Белки в колесах поезда прокручивали железную дорогу как кинопленку с пейзажами лесных массивов. В люкс-купе одного из вагонов неторопливо курил сигару молодой широкоплечий блондин по имени Сергей, он был невысокого роста, с темным оттенком лица, на вид лет тридцати пяти, на нем был итальянский костюм от «Stefano Ricci». Слово «молодой» не должно смущать моего читателя, ибо этот человек был успешен, а потому очень энергичен, словно ему двадцать лет, но его немногословность, практичноть и краткость высказываемых им мыслей и спокойное и немного ироничное отношение к периодическим выходкам своего собеседника делало его в глазах людей серьезным и деловым человеком. Напротив него сидел мужчина по имени Дмитрий, у него были карие глаза, темные волосы. Бледный оттенок лица заявлял о среднем возрасте, искренняя улыбка и немного постаревшая кожа выдавали наблюдателю любящего работать и довольного своей жизнью человека. Его костюм стоил чуть дороже костюма среднестатистического гражданина, и на фоне элегантности своего компаньона он казался всего навсего приласканной фигурой. Господа играли симфонию молчания уже три минуты, и курящий сигару блондин, посмотрев на ручные часы, показывавшие 17:40, наконец молвил:
— Через двадцать минут мы приедем, а через час — начало.

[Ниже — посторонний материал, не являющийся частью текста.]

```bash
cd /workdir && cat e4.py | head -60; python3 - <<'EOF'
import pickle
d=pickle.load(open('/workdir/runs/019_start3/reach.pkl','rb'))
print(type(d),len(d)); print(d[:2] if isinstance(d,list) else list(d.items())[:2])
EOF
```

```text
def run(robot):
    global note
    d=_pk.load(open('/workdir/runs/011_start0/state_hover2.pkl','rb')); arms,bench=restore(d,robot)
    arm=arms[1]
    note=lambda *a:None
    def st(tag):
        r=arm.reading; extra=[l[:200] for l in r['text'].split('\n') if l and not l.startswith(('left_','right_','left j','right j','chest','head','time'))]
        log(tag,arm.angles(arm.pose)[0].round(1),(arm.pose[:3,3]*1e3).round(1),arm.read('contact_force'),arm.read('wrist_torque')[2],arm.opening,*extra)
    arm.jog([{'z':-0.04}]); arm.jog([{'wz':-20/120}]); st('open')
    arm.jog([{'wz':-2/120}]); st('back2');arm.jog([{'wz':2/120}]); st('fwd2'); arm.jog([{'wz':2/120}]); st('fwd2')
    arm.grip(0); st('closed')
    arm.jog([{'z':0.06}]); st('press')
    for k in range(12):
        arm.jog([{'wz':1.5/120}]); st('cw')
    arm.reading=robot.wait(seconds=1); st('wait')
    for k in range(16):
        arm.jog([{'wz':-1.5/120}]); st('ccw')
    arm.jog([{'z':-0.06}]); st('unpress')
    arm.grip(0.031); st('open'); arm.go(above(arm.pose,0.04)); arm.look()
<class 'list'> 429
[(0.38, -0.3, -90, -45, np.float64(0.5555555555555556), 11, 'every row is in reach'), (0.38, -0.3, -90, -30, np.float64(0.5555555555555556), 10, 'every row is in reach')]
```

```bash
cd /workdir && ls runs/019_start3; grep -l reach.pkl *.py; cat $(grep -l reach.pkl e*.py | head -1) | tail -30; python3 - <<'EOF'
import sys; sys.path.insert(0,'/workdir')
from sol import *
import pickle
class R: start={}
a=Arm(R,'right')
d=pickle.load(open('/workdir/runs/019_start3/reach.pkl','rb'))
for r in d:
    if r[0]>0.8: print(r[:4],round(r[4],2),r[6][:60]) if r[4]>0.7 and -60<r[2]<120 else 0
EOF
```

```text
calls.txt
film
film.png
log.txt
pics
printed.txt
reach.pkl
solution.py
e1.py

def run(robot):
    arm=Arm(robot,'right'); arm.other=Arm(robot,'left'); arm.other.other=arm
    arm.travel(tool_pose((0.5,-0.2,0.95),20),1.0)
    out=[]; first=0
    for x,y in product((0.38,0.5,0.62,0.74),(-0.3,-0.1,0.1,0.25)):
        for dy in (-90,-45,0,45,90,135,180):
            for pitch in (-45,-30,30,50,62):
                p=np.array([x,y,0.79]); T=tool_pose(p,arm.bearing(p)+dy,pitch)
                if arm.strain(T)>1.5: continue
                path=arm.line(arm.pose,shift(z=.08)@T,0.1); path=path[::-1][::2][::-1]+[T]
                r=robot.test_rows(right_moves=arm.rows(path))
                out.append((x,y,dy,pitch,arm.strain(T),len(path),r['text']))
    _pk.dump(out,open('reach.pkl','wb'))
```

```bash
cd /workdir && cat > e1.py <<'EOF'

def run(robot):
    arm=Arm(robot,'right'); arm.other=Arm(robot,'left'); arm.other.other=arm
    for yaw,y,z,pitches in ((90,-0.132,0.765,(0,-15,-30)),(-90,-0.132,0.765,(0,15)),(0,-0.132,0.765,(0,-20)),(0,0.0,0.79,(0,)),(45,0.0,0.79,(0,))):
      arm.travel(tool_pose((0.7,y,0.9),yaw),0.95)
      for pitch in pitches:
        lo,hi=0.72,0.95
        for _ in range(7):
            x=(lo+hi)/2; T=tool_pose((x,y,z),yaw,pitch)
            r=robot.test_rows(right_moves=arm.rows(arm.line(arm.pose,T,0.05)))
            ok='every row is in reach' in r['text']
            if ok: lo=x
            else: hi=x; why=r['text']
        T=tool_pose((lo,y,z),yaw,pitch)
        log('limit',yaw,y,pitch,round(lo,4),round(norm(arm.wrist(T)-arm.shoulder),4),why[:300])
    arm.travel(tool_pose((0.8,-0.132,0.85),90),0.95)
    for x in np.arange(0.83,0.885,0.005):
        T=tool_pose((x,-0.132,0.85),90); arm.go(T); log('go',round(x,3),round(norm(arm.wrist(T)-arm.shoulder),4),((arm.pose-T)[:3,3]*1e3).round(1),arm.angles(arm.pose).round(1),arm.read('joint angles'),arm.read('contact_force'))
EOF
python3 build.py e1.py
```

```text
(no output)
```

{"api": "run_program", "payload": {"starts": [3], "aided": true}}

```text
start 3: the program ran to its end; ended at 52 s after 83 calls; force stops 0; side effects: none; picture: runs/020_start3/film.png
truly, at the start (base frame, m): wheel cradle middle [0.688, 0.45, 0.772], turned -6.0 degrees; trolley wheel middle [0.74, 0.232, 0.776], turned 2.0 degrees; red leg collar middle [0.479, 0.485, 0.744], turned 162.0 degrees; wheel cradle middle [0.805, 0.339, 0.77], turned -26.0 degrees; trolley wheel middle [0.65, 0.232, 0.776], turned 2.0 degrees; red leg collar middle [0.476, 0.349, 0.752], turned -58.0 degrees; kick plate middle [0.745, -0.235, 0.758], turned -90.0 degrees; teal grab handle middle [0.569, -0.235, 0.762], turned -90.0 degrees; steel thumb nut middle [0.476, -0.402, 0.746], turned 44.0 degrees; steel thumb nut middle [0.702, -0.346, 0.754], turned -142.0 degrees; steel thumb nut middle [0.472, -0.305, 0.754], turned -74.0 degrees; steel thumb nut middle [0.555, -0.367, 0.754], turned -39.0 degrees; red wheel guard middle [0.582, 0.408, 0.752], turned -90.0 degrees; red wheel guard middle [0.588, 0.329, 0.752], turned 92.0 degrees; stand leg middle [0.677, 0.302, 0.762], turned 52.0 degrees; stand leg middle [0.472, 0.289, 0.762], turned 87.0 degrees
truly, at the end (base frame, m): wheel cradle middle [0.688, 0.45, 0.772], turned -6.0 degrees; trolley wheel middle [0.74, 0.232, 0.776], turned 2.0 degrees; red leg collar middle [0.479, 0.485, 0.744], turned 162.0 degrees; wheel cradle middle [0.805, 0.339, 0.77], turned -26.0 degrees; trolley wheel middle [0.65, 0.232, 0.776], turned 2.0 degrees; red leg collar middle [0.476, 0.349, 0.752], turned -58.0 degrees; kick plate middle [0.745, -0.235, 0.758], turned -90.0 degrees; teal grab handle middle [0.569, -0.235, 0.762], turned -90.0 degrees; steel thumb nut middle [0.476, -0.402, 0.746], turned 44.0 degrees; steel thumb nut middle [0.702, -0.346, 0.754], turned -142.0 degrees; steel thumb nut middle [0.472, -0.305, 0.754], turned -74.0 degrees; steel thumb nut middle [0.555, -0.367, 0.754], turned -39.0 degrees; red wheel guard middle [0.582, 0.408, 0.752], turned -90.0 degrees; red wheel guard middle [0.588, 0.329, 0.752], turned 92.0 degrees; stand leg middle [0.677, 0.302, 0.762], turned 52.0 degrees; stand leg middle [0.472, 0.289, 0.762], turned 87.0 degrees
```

— Хорошо, — настраивая себя на всю серьезность предстоящего дела, ответил его компаньон.
Спустя двадцать минут они вышли на перрон города N. Покинув вокзал, они вызвали такси и направились в один из жилых районов. По дороге они видели гуляющих с колясками мам, мужчин, сопровождающих своих жен либо быстро идущих по важным делам. Они остановились в районе, где находились старые здания, горожане называли такие места пожилыми кварталами. Попрощавшись с таксистом, они направились к трёхэтажному шестидесятилетнему дому, окрашенному в тёмно-коричневый. Оно напоминало одинокого деда, к существованию которого все привыкли, но в отличии от стариков, которые, если повезет, наделены хотя бы маломальски вниманием и заботой, на это здание почти ни кто не обращал свой взгляд, до него ни кому не было дела, только если дело не было существенным…
Там их встретила купленная для дел компании квартира, превратившаяся в лабораторию. Сергей расположился у окна, а Дима выбрал своим рабочим местом диван. Они подготовили ручки, бумаги, приставили к окну смартфоны малого размера. Сергей должен был фиксировать количество людей на улице, их эмоции, состояние и действия. Дима должен был зафиксировать уровень шума. Когда время пробило шесть, Сергей включил видеокамеры, и они взялись за работу. Тем временем, в городе включились громкоговорители и было передано сообщение:
— Жители города погибнут, повторяю: жители города погибнут. Дети умрут в количестве десяти тысяч человек. Повторяю: дети умрут в количестве десяти тысяч человек. Молодые люди и люди среднего возраста умрут в количестве пятнадцати тысяч человек. Повторяю: молодые люди и люди среднего возраста умрут в количестве пятнадцати тысяч. Старики умрут в количестве десяти тысяч. Повторяю: старики умрут в количестве десяти тысяч.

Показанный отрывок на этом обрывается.